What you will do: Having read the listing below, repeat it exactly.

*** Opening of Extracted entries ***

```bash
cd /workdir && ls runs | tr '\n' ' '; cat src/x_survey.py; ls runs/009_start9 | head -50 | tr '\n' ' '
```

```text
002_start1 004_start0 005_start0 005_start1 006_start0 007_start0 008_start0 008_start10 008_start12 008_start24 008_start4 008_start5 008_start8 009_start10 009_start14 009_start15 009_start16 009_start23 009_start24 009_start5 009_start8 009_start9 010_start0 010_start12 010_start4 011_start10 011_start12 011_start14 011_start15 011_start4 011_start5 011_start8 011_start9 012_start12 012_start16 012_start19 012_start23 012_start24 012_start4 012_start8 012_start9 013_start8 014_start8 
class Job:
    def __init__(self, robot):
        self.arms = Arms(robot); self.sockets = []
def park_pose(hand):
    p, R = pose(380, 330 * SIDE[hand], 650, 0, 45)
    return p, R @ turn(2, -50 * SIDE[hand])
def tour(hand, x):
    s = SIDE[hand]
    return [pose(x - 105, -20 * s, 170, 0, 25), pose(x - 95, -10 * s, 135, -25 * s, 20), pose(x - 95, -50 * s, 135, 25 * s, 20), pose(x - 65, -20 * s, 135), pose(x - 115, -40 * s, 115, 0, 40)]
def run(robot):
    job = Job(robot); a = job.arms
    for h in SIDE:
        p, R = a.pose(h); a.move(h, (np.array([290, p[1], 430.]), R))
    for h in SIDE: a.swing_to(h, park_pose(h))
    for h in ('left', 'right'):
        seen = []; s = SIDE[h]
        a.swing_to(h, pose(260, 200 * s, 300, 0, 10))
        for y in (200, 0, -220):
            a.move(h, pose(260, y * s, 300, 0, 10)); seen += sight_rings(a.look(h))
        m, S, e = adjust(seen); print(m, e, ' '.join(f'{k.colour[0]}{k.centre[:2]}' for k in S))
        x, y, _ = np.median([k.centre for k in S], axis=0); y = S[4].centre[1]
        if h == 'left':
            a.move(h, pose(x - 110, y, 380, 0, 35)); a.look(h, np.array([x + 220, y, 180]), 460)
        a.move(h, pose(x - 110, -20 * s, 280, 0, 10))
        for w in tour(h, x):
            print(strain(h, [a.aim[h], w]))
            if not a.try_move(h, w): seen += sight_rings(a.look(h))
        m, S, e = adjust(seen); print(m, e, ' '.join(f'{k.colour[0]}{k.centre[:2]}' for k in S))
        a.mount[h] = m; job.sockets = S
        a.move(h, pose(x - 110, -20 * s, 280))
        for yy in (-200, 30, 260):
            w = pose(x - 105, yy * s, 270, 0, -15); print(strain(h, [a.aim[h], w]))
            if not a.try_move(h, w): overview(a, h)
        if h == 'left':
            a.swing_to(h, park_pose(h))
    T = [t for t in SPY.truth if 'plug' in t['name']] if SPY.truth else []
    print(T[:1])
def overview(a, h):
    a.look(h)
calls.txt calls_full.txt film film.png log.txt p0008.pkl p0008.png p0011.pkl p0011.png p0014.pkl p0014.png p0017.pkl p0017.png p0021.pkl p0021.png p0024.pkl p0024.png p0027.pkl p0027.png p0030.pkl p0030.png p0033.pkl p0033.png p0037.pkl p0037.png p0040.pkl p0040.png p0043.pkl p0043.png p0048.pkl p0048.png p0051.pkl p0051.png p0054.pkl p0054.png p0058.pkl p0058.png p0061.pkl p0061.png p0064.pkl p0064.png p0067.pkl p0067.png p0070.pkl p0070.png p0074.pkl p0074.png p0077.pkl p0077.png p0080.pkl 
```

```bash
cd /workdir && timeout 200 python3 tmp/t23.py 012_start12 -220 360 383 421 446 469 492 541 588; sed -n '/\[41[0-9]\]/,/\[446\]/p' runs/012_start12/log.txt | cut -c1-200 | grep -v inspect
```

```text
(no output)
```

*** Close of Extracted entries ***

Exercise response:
```bash
cd /workdir && ls runs | tr '\n' ' '; cat src/x_survey.py; ls runs/009_start9 | head -50 | tr '\n' ' '
```

```text
002_start1 004_start0 005_start0 005_start1 006_start0 007_start0 008_start0 008_start10 008_start12 008_start24 008_start4 008_start5 008_start8 009_start10 009_start14 009_start15 009_start16 009_start23 009_start24 009_start5 009_start8 009_start9 010_start0 010_start12 010_start4 011_start10 011_start12 011_start14 011_start15 011_start4 011_start5 011_start8 011_start9 012_start12 012_start16 012_start19 012_start23 012_start24 012_start4 012_start8 012_start9 013_start8 014_start8 
class Job:
    def __init__(self, robot):
        self.arms = Arms(robot); self.sockets = []
def park_pose(hand):
    p, R = pose(380, 330 * SIDE[hand], 650, 0, 45)
    return p, R @ turn(2, -50 * SIDE[hand])
def tour(hand, x):
    s = SIDE[hand]
    return [pose(x - 105, -20 * s, 170, 0, 25), pose(x - 95, -10 * s, 135, -25 * s, 20), pose(x - 95, -50 * s, 135, 25 * s, 20), pose(x - 65, -20 * s, 135), pose(x - 115, -40 * s, 115, 0, 40)]
def run(robot):
    job = Job(robot); a = job.arms
    for h in SIDE:
        p, R = a.pose(h); a.move(h, (np.array([290, p[1], 430.]), R))
    for h in SIDE: a.swing_to(h, park_pose(h))
    for h in ('left', 'right'):
        seen = []; s = SIDE[h]
        a.swing_to(h, pose(260, 200 * s, 300, 0, 10))
        for y in (200, 0, -220):
            a.move(h, pose(260, y * s, 300, 0, 10)); seen += sight_rings(a.look(h))
        m, S, e = adjust(seen); print(m, e, ' '.join(f'{k.colour[0]}{k.centre[:2]}' for k in S))
        x, y, _ = np.median([k.centre for k in S], axis=0); y = S[4].centre[1]
        if h == 'left':
            a.move(h, pose(x - 110, y, 380, 0, 35)); a.look(h, np.array([x + 220, y, 180]), 460)
        a.move(h, pose(x - 110, -20 * s, 280, 0, 10))
        for w in tour(h, x):
            print(strain(h, [a.aim[h], w]))
            if not a.try_move(h, w): seen += sight_rings(a.look(h))
        m, S, e = adjust(seen); print(m, e, ' '.join(f'{k.colour[0]}{k.centre[:2]}' for k in S))
        a.mount[h] = m; job.sockets = S
        a.move(h, pose(x - 110, -20 * s, 280))
        for yy in (-200, 30, 260):
            w = pose(x - 105, yy * s, 270, 0, -15); print(strain(h, [a.aim[h], w]))
            if not a.try_move(h, w): overview(a, h)
        if h == 'left':
            a.swing_to(h, park_pose(h))
    T = [t for t in SPY.truth if 'plug' in t['name']] if SPY.truth else []
    print(T[:1])
def overview(a, h):
    a.look(h)
calls.txt calls_full.txt film film.png log.txt p0008.pkl p0008.png p0011.pkl p0011.png p0014.pkl p0014.png p0017.pkl p0017.png p0021.pkl p0021.png p0024.pkl p0024.png p0027.pkl p0027.png p0030.pkl p0030.png p0033.pkl p0033.png p0037.pkl p0037.png p0040.pkl p0040.png p0043.pkl p0043.png p0048.pkl p0048.png p0051.pkl p0051.png p0054.pkl p0054.png p0058.pkl p0058.png p0061.pkl p0061.png p0064.pkl p0064.png p0067.pkl p0067.png p0070.pkl p0070.png p0074.pkl p0074.png p0077.pkl p0077.png p0080.pkl 
```

```bash
cd /workdir && timeout 200 python3 tmp/t23.py 012_start12 -220 360 383 421 446 469 492 541 588; sed -n '/\[41[0-9]\]/,/\[446\]/p' runs/012_start12/log.txt | cut -c1-200 | grep -v inspect
```

```text
(no output)
```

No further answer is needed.